Marriage Protocol at St Joseph Melkite Church

Christ is among us!

Marriage is one of the holy sacraments of the Church and was instituted by our Lord Jesus Christ at the Wedding of Cana as a sacred and joyful
celebration. Marriage is in its origin the basic way for a couple to give and grow in love and together attain salvation. It is also a sacred way of bringing
new human persons into existence. Consequently, marriage being a lifelong commitment should be planned ahead and well prepared. The couple should
seek advice of the parish priest or the person delegated to prepare your marriage documents.

In order for marriage proceedings to run smoothly and without pressure upon either the couple or Church authorities, and marriage documents be
prepared at a suitable time and ready for further inspection by the Eparchy in Sydney, it is imperative that the couple notify the parish priest seven months
before making any subsequent arrangements.

Marriage ceremony must be celebrated in one of the Melkite Catholic parishes in order to preserve the Melkite Catholic tradition of the parents and
promote this same tradition to future children.
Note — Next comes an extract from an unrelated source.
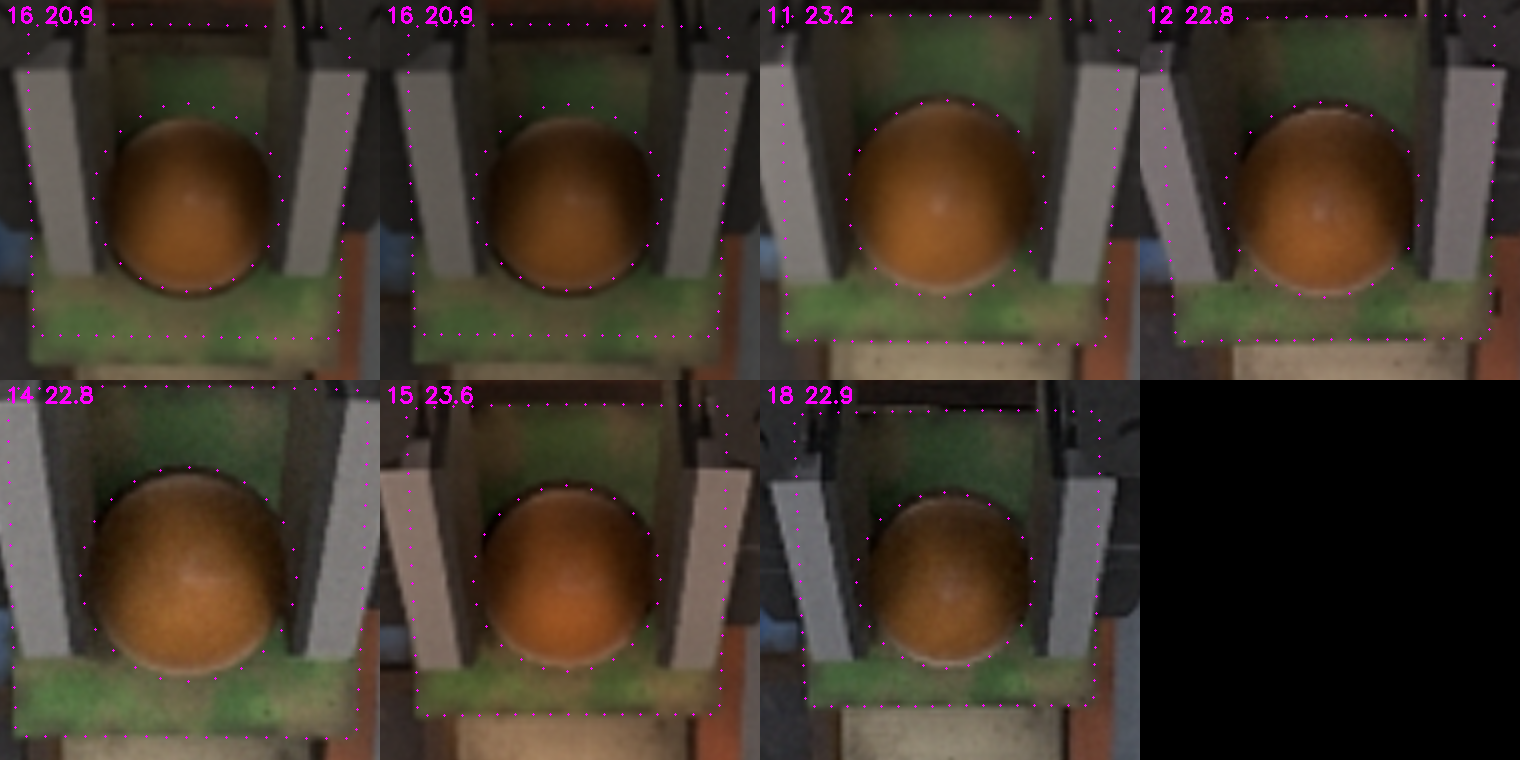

We, Melkite Catholic clergy, are honoured and have the pleasure to be part of this special day of marriage,
as this gives the parish and the parents the opportunity to assist the couple in the religious preparation. However, if the parish appears small in size or poor
in facilities, its richness certainly resides in the passionate belonging of the
couple to the actual parish.

1. The couple must email the parish priest in order to receive the marriage checklist and contact him to discuss the date of marriage and the
availability of the church, and the periods of the year when marriage cannot be celebrated, such as Lenten season.
2. All required documents must be completed within two weeks of the confirmation of the date and time of marriage.
3. The couple are to get advice from the parish priest as to where the preparation and the three spiritual meetings with him should take place.
4. The couple must attend a rehearsal two weeks before the marriage.
5. The actual marriage.
6. After the honeymoon, the couple are advised to inform the parish priest so that he may elevate a prayer for their new life and offer them an icon
for the occasion.
7. The couple will agree with the parish priest on an appropriate time for him to go to the new home to pray with the parents and the in-laws.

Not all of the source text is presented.